Во время осады Нарвы Меншиков выписал «девиц» в лагерь письмом от 26-го июля; и они немедленно отправились в путь.
Это была одна из многих поездок такого рода, предпринятых отважными подругами Петра и Меншикова; и нередко жалуясь на тоску разлуки, они сами просили вызвать их. Посещение многолюдного лагеря, при любви царя к веселью и неизбежным пирам, было особенно заманчиво для девиц, после затворнической жизни, которую они вели в Москве, в отсутствие своих высоких покровителей. Во многих походах они следовали за армией в обозе и находились по близости военных действий или в самом лагере. Ни зимние морозы, ни распутица и плохие дороги, ни болезнь и беременность Екатерины не мешали их спешным переездам с места на место.
В поверженной Нарве Екатерина встретила шведских офицеров во главе с полковником Гейненом, в полку которого служил её муж, Иоган Крузе.
Офицеры спрашивали Екатерину: «Не желает ли она возвратиться к своему мужу? На что она ответила, что Иоган может делать как хочет, она же не желает не только жить с ним, но и видеть его, так как в настоящее время владеет всем, чего только княгиня могла пожелать».
Известие это вполне достоверно, потому что здесь приведены подлинные слова полковника М.П. фон-Гейнена, из документа , выданного им 12-го июля 1706 года, по прошению фурьера Иогана Крузе, который хлопотал у своего начальства о формальном разводе с женой Екатериной, взятой в плен русскими при Мариенбурге, для вступления в брак с Софьей Рихтер.
Ответ Екатерины, очевидно вполне искренний, наглядно рисует её душевное состояние данного момента.

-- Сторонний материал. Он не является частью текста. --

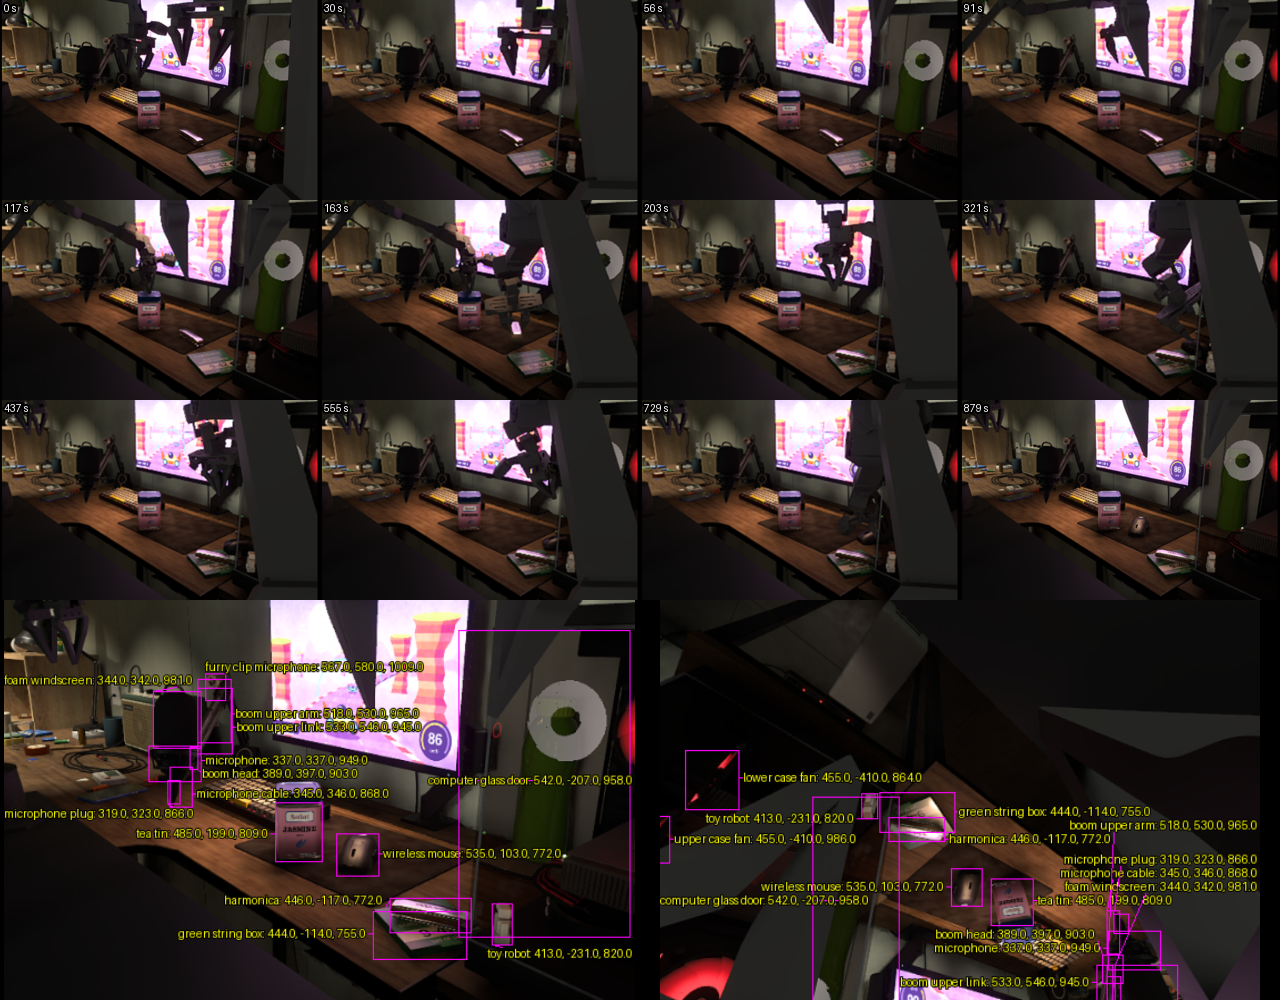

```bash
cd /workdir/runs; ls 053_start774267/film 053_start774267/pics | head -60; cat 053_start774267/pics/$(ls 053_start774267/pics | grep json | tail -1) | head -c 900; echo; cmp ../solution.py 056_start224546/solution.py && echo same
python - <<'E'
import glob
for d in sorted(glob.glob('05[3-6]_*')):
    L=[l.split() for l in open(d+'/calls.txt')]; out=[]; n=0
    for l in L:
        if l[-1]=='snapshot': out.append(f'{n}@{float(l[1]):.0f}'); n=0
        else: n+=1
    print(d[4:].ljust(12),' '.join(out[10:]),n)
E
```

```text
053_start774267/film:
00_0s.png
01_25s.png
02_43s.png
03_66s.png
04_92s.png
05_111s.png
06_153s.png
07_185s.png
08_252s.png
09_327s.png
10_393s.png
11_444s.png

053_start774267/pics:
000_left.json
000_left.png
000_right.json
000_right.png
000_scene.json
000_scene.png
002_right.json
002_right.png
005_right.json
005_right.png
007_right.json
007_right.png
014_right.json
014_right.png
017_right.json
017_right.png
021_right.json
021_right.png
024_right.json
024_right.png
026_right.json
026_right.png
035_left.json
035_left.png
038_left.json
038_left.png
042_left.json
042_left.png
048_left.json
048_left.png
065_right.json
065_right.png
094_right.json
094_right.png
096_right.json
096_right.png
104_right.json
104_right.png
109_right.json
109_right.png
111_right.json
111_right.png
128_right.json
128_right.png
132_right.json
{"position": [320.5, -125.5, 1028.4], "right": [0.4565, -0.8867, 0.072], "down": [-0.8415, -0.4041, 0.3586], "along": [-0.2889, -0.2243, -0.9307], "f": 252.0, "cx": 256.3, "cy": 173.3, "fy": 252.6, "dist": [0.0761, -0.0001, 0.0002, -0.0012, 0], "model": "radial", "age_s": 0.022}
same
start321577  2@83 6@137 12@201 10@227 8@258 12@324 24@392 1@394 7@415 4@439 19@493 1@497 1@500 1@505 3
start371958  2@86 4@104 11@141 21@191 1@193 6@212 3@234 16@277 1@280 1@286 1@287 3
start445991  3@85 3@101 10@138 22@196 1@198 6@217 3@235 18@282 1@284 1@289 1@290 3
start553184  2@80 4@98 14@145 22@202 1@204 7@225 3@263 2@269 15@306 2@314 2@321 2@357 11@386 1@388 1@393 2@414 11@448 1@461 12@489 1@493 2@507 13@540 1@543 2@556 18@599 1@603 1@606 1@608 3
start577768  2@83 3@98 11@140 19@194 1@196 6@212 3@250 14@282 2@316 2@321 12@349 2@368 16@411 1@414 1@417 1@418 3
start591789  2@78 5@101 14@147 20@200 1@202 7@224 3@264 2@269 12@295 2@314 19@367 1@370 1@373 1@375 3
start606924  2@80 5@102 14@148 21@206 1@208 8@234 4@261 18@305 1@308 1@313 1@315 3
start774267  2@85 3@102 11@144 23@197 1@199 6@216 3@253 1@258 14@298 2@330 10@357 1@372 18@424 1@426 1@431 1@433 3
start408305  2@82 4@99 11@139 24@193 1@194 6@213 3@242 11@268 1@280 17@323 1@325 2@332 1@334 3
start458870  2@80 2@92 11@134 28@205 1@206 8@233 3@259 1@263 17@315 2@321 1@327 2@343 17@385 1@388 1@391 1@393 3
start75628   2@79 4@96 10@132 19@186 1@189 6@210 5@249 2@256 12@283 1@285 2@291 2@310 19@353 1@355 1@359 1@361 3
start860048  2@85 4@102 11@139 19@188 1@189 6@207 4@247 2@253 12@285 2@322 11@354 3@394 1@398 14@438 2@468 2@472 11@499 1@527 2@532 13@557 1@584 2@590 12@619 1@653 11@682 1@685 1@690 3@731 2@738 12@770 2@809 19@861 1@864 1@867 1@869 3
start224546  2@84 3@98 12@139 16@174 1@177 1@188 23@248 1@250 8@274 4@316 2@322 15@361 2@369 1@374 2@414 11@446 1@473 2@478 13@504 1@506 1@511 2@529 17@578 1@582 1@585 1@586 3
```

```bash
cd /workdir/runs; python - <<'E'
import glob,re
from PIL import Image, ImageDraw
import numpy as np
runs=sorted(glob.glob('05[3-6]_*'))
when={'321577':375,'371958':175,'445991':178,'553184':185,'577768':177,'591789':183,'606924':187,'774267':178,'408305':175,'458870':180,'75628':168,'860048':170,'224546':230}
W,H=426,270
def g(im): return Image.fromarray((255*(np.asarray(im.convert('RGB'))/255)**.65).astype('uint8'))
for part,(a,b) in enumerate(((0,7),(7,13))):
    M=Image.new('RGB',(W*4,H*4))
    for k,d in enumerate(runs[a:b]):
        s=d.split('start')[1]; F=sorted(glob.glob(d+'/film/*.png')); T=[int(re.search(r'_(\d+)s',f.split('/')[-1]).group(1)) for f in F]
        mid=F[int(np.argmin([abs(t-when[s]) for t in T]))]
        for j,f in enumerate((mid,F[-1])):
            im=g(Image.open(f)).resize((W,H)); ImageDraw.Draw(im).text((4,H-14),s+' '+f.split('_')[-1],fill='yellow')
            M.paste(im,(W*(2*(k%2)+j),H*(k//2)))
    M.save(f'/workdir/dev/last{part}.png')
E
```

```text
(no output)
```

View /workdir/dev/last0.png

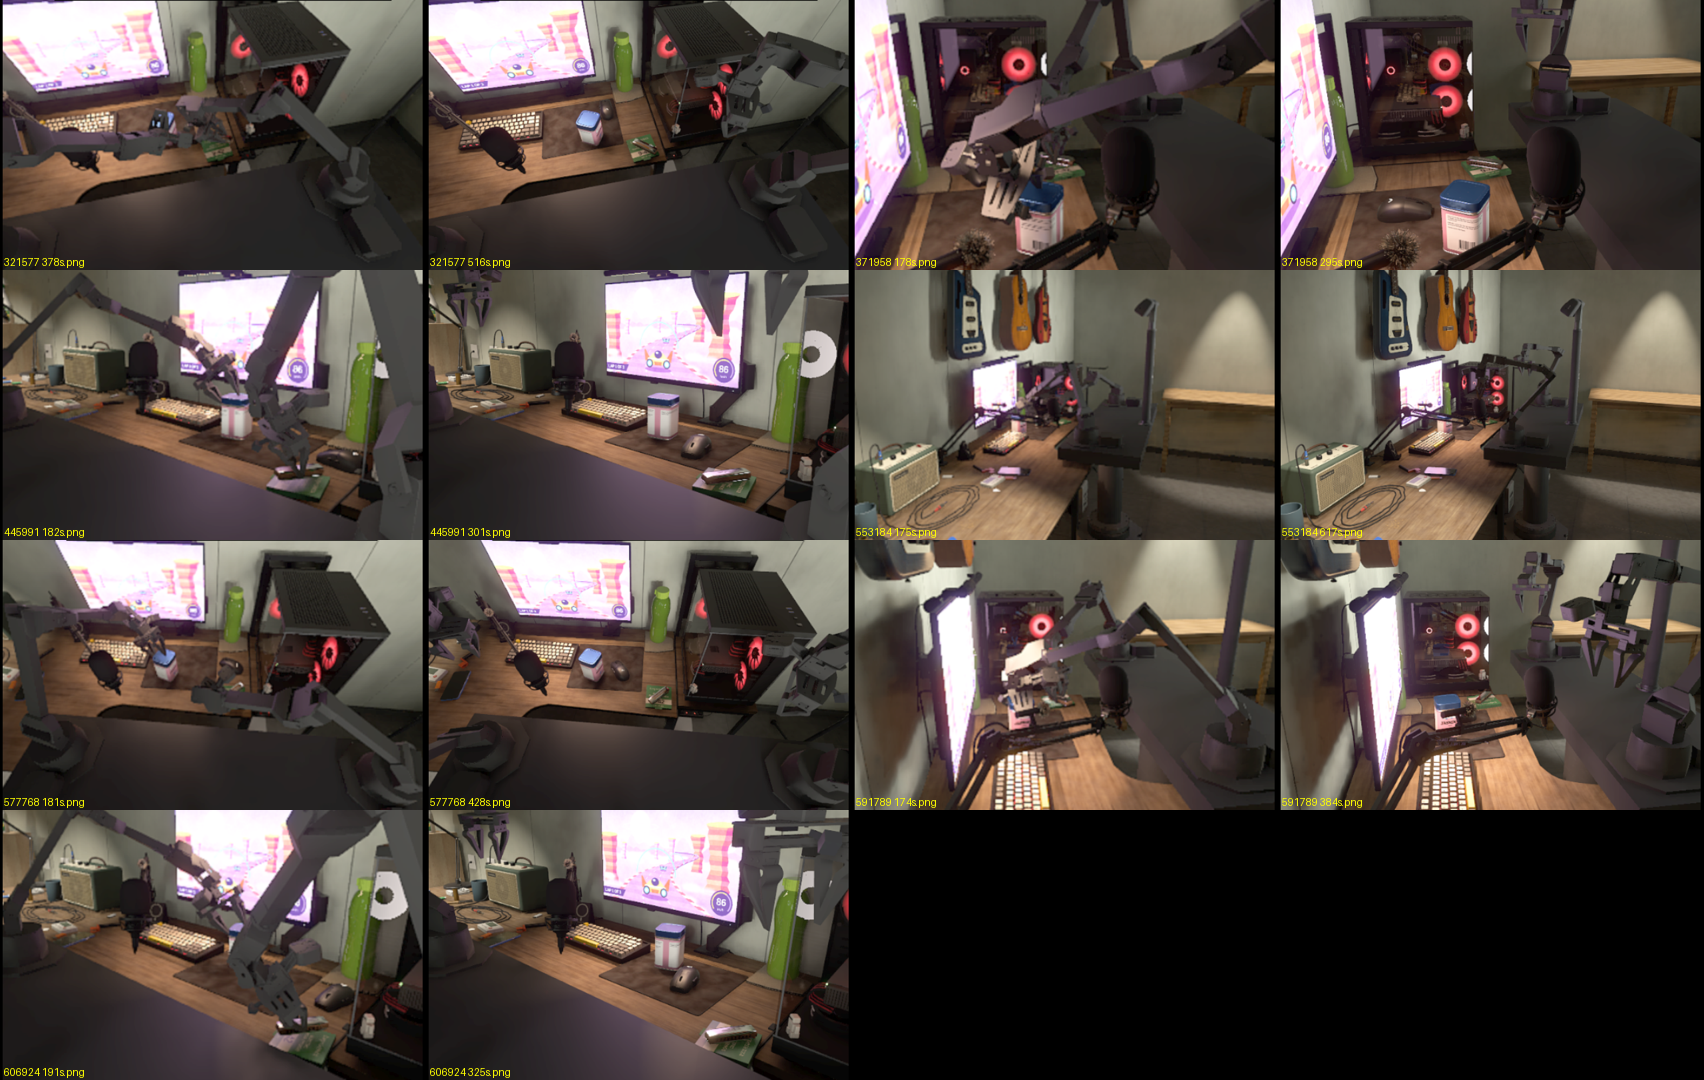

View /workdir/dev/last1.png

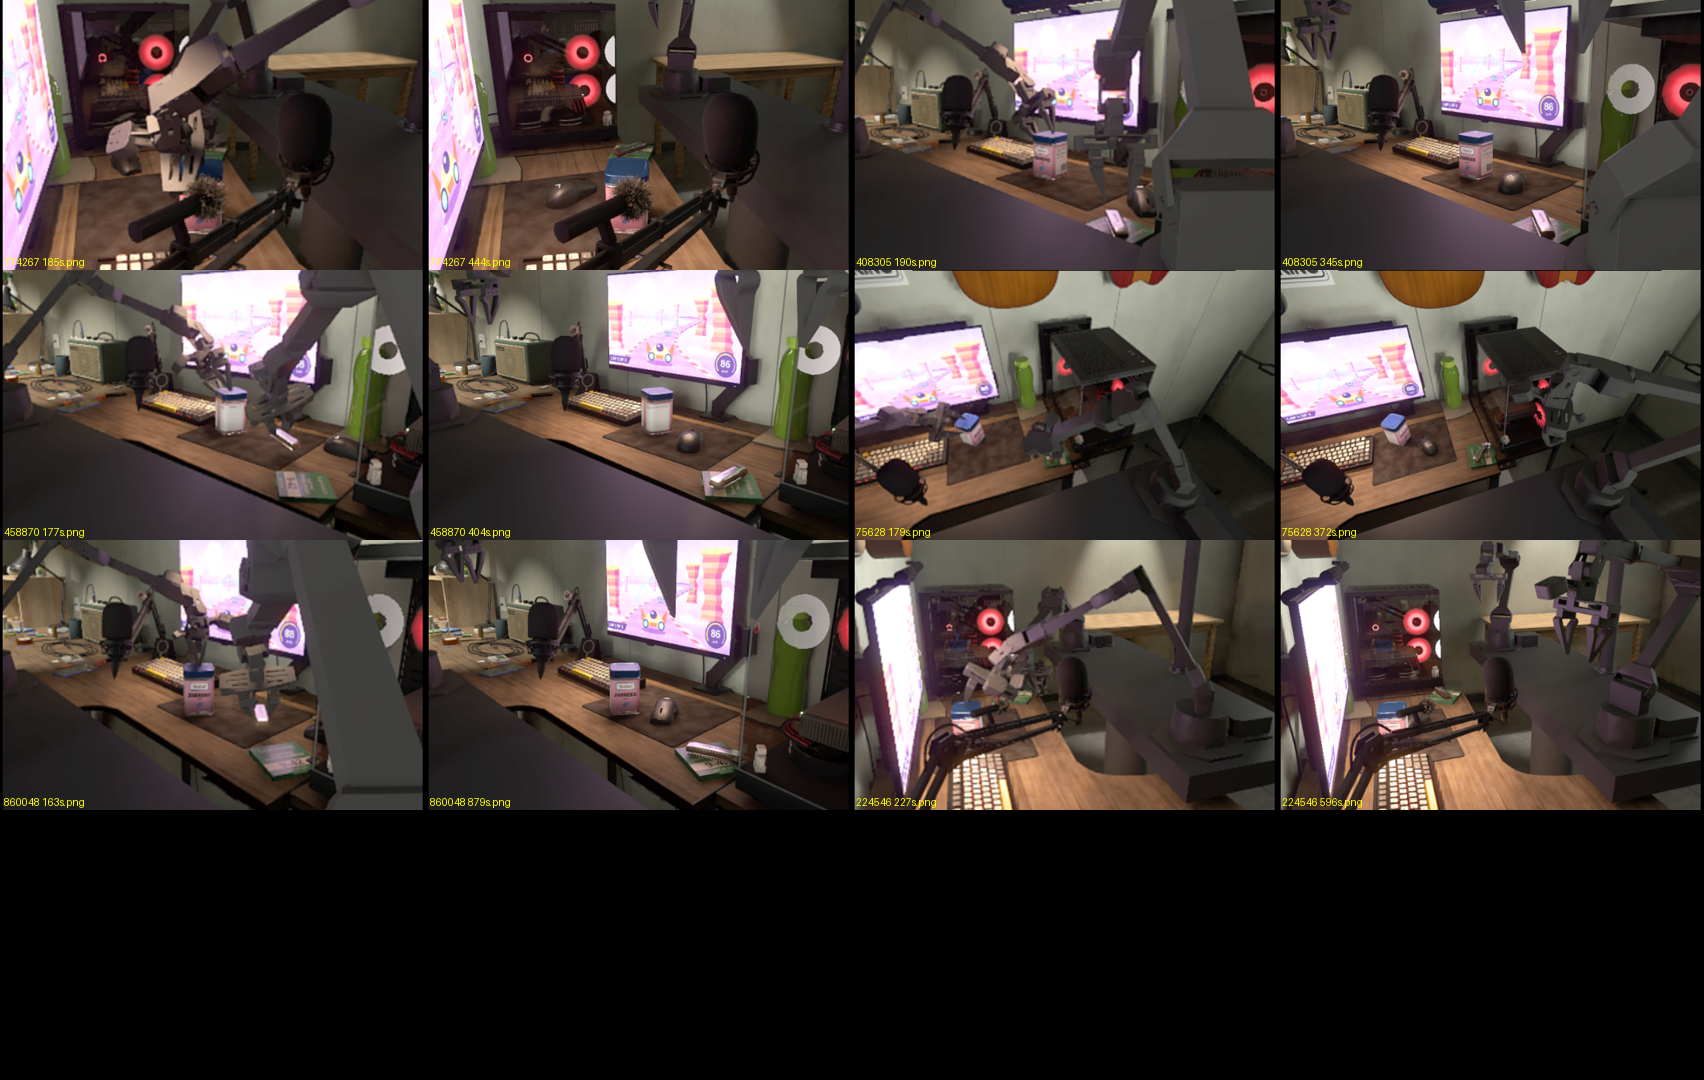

Воспитанная из милости Глюком, недавняя пленница и служанка Арсеньевой, считала великим для себя благополучием неожиданную милость царя, которая дала ей все земные блага: сытую праздную жизнь, роскошь и любимые ею наряды и драгоценности.
Но положение её было настолько шаткое, что нужно было иметь много ума и характера, чтобы удержать его; и Екатерина шаг за шагом в течение многих лет добивалась этой цели и достигла её.
По случаю взятия прибалтийских городов царь и Меншиков прибыли в Москву на торжества.
Вслед за ними вернулись из Нарвы и девицы Арсеньевы с Толстой и Екатериной Крузе, у которой вскоре родился первенец, названный Петром, а именно в октябре 1704 года.
Едва ли в это время Пётр чувствовал особенную привязанность к молодой пленнице, в виду неизмеримой нравственной и умственной разницы между ними. Но рождение сына должно было скрепить эту связь, судя по сохранившемуся отрывку шуточного письма Петра, от начала марта 1705 года, в котором проглядывает сердечное отношение к первенцу Екатерины, которого у него никогда не было к законному старшему сыну, Алексею.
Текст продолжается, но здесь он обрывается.